Il y a très exactement quinze jours, nous entrions en séance. Et Madame le Secrétaire perpétuel nous demandait de nous lever pour nous annoncer la nouvelle. Nul ne le savait encore : le Père Carré venait de nous quitter. Certains d’entre nous ont alors versé des larmes. Tous, nous avons ressenti une très grande peine. Nous savions le Père Carré malade, affaibli, mais il était faible depuis quelques années, ce qui ne l’empêchait pas, à intervalles presque réguliers de se rendre à Paris et de recevoir l’un ou l’autre d’entre nous dans le minuscule appartement que lui prêtaient des amis, rue de Grenelle. Et là, en un tête-à-tête qu’il paraissait ne jamais vouloir abréger, nous parlions doucement, un homme ou une femme comme vous et moi — et un homme de Dieu qui s’adressait à chacun de nous, celui qui partageait sa foi, celui qui en avait une autre ou celui qui n’en avait pas, avec la même attention, la même affection, le même désir d’être là, présent, pour tous et pour tout. Puis il n’était plus venu à Paris, certains d’entre nous, à intervalles irréguliers cette fois, s’étaient rendus auprès de lui.

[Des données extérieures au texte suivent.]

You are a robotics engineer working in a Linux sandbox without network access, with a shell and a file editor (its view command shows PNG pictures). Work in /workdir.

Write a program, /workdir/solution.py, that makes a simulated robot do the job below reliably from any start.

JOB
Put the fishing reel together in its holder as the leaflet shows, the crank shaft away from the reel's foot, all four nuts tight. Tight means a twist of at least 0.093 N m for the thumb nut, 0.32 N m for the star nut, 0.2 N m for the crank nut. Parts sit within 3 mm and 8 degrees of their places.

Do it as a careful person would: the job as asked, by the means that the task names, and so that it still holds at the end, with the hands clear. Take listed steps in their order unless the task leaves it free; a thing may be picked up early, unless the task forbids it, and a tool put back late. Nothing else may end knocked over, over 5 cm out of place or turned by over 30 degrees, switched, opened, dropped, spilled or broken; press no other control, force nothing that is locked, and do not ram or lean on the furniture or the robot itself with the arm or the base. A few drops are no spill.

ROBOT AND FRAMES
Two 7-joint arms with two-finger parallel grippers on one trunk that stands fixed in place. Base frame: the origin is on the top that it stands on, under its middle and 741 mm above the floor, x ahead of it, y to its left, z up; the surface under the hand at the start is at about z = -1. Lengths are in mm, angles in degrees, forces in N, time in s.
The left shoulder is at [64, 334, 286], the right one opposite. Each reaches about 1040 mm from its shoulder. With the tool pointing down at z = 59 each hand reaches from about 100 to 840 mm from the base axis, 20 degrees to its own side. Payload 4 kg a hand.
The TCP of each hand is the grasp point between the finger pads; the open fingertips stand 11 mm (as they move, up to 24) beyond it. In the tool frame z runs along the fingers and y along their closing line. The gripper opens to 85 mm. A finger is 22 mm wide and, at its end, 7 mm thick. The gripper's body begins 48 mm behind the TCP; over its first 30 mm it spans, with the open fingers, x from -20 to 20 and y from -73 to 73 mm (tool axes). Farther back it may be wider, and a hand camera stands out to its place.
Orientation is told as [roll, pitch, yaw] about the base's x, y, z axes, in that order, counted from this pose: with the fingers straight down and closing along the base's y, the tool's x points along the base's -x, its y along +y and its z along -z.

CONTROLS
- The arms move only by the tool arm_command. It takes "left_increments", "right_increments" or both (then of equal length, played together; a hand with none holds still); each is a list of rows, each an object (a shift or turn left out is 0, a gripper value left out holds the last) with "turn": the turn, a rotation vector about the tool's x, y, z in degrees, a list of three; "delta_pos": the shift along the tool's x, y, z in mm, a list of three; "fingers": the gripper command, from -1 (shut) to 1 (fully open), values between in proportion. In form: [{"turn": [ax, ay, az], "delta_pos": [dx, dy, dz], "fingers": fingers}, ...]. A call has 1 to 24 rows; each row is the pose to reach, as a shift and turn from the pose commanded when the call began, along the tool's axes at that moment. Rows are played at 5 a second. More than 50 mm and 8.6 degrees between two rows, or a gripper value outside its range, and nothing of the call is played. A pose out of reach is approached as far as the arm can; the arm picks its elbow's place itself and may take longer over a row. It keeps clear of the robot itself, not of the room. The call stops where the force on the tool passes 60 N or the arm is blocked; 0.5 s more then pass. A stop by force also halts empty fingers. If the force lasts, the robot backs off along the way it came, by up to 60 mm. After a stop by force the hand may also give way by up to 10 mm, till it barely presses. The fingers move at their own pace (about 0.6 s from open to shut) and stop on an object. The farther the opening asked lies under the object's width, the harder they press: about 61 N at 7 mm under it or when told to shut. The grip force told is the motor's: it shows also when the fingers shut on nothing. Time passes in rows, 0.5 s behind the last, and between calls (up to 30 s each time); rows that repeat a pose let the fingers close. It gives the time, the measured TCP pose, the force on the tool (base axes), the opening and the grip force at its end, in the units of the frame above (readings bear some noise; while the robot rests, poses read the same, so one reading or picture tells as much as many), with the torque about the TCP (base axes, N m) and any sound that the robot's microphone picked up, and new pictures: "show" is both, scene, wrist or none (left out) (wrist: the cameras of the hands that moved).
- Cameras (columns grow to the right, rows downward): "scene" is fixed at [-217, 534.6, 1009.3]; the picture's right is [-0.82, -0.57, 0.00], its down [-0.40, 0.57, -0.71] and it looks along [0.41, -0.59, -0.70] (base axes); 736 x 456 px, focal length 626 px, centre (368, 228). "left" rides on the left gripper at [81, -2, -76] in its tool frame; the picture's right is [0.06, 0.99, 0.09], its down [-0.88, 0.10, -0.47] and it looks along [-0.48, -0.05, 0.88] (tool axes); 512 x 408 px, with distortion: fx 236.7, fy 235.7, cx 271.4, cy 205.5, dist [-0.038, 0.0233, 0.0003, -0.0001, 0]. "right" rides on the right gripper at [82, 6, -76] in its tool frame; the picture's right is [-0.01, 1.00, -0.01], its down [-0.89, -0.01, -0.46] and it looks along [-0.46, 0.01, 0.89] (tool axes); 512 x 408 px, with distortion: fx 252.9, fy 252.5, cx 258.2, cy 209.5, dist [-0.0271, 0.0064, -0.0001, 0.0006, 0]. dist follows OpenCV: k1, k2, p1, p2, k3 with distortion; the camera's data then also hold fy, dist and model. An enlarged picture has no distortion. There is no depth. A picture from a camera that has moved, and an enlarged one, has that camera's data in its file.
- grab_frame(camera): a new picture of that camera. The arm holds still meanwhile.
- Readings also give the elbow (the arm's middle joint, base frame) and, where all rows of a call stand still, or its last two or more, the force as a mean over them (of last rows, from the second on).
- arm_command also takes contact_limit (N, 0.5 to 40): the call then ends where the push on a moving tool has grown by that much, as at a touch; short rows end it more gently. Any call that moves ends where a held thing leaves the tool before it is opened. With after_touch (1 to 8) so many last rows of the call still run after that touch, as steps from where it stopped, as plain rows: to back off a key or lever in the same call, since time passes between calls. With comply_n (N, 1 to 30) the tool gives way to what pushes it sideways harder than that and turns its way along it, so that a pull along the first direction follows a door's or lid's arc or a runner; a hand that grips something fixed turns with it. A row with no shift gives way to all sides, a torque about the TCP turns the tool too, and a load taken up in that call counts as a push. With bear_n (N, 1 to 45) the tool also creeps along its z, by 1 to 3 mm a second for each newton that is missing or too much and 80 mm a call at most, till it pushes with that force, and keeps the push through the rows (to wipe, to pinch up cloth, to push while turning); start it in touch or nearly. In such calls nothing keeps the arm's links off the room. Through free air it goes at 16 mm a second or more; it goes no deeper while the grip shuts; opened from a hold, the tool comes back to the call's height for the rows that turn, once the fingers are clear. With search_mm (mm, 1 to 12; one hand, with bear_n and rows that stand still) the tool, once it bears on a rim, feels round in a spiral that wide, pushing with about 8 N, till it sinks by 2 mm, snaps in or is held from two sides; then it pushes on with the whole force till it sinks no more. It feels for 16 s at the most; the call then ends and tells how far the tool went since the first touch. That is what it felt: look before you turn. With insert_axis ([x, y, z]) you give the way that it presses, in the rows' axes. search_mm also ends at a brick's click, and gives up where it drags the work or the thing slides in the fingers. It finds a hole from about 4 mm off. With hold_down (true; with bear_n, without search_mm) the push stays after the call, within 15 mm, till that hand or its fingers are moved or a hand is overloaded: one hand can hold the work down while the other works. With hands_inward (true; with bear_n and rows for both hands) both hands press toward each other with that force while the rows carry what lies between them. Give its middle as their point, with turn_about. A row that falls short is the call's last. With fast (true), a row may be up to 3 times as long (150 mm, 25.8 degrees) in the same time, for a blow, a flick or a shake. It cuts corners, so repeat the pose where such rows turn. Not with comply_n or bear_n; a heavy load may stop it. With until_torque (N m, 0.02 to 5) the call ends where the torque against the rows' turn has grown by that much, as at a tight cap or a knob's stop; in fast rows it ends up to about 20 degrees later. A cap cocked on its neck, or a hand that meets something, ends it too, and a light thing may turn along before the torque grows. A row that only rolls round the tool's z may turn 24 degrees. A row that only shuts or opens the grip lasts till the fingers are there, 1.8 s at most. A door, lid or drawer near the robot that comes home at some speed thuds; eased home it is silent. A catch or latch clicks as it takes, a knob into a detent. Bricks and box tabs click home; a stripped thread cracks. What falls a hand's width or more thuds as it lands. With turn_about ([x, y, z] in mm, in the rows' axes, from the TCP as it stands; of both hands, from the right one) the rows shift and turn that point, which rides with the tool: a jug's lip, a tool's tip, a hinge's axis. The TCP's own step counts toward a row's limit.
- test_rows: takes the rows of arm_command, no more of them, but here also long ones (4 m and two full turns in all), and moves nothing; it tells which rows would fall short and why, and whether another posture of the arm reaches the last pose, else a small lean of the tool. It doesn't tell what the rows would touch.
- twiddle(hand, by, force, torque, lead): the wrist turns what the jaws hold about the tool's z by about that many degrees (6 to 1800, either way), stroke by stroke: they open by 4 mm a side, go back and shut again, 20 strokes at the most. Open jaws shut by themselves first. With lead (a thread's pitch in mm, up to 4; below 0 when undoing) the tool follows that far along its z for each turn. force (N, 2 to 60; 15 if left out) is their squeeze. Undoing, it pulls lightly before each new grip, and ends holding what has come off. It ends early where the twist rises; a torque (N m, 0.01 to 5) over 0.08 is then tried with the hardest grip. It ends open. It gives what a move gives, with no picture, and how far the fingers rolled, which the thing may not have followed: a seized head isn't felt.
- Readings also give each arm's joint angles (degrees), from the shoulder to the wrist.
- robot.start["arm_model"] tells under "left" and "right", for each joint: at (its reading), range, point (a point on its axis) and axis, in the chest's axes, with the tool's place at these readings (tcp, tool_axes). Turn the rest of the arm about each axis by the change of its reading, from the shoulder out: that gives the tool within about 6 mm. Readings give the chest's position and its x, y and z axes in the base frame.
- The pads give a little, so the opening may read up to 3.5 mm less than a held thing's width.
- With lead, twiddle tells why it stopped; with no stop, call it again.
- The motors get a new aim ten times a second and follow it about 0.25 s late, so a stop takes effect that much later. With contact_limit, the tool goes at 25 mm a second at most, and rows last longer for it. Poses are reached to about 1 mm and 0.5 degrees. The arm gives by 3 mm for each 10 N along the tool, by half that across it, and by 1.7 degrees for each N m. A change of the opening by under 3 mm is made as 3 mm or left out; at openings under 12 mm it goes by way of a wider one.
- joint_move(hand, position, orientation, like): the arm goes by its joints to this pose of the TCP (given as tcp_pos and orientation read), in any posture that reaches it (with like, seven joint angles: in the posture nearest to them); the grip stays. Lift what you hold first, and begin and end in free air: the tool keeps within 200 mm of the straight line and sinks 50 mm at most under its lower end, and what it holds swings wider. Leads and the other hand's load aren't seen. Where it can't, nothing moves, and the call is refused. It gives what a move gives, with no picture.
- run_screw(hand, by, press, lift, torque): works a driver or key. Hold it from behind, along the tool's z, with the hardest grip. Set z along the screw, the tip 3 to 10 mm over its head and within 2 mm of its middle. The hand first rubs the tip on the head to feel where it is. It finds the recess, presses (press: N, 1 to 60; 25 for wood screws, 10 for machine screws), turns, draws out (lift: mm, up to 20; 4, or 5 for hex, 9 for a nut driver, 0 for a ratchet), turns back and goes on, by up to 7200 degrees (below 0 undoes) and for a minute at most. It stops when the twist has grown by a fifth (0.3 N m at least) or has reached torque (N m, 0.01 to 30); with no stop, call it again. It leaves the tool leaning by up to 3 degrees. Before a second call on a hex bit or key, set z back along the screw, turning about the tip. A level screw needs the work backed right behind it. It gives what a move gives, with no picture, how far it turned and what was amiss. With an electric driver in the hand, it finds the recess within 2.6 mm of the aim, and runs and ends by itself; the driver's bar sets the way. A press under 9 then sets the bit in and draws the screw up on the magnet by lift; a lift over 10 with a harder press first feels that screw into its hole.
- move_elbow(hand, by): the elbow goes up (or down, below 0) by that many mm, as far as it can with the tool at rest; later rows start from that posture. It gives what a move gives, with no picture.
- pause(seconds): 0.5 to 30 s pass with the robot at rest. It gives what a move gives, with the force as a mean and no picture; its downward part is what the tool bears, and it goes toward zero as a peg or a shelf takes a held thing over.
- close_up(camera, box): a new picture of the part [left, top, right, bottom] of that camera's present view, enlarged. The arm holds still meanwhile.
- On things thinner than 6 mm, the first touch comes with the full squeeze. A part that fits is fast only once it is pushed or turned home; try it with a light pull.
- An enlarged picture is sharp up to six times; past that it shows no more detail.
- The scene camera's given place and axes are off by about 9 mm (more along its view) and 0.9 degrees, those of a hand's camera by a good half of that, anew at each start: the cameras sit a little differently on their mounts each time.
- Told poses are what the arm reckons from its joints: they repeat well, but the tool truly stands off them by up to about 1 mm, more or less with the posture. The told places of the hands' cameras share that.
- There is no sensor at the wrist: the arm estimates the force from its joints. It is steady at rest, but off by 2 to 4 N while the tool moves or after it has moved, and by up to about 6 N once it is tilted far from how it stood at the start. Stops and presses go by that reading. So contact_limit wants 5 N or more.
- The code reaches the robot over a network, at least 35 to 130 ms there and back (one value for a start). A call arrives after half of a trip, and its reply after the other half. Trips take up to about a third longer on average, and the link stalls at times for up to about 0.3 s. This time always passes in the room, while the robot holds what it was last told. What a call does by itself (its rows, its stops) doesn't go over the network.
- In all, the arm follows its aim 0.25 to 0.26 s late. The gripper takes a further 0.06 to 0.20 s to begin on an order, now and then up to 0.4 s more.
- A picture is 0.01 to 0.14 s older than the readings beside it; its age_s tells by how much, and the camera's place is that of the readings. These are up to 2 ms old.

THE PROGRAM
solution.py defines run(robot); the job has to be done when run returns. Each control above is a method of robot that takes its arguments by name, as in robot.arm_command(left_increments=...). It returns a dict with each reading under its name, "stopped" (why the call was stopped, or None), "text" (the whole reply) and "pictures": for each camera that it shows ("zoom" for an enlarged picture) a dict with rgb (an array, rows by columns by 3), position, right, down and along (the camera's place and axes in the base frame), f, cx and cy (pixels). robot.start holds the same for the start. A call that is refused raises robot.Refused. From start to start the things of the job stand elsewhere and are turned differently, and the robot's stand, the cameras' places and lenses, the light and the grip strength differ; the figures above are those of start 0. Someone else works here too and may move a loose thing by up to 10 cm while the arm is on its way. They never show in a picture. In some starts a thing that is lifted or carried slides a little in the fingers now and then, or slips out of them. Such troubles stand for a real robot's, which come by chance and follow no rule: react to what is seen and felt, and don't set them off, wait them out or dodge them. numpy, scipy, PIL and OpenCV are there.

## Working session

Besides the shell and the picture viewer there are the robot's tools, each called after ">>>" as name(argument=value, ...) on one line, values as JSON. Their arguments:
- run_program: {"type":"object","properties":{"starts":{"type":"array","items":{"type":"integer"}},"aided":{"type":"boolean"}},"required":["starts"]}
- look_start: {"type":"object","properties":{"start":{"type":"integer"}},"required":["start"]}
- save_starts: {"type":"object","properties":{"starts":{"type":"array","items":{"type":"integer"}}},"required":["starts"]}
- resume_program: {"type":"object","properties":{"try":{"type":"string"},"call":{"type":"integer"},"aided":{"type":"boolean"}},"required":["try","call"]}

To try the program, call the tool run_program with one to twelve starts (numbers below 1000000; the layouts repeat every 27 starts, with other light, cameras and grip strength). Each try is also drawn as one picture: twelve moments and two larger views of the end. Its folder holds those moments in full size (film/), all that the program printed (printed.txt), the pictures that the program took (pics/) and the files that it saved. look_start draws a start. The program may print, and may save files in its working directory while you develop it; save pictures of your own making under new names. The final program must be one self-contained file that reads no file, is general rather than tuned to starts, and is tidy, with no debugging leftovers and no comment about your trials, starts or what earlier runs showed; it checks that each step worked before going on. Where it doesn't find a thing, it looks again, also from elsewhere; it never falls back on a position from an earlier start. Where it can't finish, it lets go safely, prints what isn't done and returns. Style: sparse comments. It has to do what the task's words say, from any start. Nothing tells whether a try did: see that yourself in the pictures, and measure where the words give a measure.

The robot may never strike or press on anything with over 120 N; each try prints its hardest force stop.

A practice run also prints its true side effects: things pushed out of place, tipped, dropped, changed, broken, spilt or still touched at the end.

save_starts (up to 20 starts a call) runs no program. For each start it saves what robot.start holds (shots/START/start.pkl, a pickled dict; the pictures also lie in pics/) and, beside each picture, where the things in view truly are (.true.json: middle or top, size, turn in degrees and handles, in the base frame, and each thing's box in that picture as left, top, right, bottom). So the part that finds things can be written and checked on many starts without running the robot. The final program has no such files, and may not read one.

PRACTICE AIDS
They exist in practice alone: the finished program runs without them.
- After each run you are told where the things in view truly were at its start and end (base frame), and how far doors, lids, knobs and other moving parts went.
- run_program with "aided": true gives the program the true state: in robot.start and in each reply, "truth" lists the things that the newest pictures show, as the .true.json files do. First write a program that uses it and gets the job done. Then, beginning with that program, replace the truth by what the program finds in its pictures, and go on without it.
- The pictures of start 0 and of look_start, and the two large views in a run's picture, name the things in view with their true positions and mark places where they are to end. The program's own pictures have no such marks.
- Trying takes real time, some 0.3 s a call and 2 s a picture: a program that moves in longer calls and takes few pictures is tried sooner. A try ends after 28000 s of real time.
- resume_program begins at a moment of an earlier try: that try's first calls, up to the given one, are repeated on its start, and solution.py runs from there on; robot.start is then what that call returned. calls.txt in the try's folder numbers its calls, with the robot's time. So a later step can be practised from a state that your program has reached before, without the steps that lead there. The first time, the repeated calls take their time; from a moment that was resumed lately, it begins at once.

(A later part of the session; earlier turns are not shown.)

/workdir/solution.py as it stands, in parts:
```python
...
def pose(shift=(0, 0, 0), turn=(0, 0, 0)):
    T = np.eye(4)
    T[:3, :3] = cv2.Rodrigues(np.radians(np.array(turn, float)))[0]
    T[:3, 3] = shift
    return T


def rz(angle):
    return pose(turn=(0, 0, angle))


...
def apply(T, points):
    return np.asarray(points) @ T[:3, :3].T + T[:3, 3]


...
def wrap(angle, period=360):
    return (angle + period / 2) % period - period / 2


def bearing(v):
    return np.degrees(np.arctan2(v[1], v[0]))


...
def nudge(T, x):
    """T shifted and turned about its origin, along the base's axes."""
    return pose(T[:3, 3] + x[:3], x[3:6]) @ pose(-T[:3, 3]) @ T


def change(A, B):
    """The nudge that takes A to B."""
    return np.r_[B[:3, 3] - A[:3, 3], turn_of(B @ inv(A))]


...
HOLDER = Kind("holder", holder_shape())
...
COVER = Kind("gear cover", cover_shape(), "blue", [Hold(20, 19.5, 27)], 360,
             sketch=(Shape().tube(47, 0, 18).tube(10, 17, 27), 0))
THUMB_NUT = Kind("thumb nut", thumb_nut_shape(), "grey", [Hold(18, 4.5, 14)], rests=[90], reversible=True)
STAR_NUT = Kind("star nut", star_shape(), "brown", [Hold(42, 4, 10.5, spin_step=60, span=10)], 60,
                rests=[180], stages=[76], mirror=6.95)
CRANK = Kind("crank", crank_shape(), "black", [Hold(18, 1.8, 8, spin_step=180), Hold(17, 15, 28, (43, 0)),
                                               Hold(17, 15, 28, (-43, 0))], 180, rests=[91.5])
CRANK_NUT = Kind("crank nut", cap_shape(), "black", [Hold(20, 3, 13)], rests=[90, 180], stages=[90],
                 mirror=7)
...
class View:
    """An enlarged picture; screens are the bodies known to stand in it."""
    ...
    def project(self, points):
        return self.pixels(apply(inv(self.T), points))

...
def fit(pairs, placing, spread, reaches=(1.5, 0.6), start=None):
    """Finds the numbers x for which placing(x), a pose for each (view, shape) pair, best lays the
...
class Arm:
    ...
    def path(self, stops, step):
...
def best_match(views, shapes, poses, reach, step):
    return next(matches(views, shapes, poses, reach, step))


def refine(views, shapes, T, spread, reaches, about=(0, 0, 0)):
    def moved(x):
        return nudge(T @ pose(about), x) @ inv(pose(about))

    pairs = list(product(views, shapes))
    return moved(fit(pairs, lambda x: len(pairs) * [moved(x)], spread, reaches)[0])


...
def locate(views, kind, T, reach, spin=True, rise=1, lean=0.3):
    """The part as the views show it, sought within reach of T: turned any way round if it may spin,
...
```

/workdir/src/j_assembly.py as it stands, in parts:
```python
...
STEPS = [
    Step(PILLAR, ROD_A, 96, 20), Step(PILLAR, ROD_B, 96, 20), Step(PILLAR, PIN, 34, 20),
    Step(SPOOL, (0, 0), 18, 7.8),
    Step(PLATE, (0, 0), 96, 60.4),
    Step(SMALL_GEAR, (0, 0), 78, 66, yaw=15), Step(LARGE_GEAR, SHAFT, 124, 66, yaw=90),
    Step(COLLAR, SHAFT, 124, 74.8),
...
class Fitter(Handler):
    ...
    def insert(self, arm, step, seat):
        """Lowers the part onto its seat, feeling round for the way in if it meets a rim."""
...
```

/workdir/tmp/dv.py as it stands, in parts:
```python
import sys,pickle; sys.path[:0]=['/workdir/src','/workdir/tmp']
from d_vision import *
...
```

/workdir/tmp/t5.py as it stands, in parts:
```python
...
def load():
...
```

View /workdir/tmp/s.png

     Depuis quinze jours, les hommages au Père Carré se sont multipliés. D’abord Monsieur le Secrétaire perpétuel honoraire, ici même, quelques instants après l’annonce qui nous avait plongés dans la tristesse, puis le lendemain dans un journal du matin. Chacune de ces deux interventions nous a bouleversés et nous a encore une fois rapprochés du Père Carré. Puis ce fut M. Bertrand Poirot-Delpech, dans un journal du soir. Madame le Secrétaire perpétuel enfin, avec une grande émotion, la semaine dernière à Notre-Dame de Paris. Et tous les autres, illustres ou anonymes, du sommet de l’État jusqu’aux plus inconnus.

     L’hommage qui lui a été rendu le 22 janvier à Notre-Dame a été magnifique. Les honneurs militaires, quelques uns des plus hauts dignitaires de la France, notre Compagnie, bien sûr, sa Compagnie à lui, son Ordre et d’autres Ordres. Des drapeaux, des discours. Les grandes orgues. Une messe concélébrée par combien de prêtres, notre confrère, M. le Cardinal Lustiger au milieu d’eux. L’homélie admirable du Cardinal Etchegaray ; j’ai dit l’hommage de l’Académie prononcée par notre Secrétaire perpétuel. Des chœurs, des cierges, des drapeaux, l’encens Une foule immense qui emplissait cette immense nef de Notre-Dame de Paris où il avait si souvent prêché.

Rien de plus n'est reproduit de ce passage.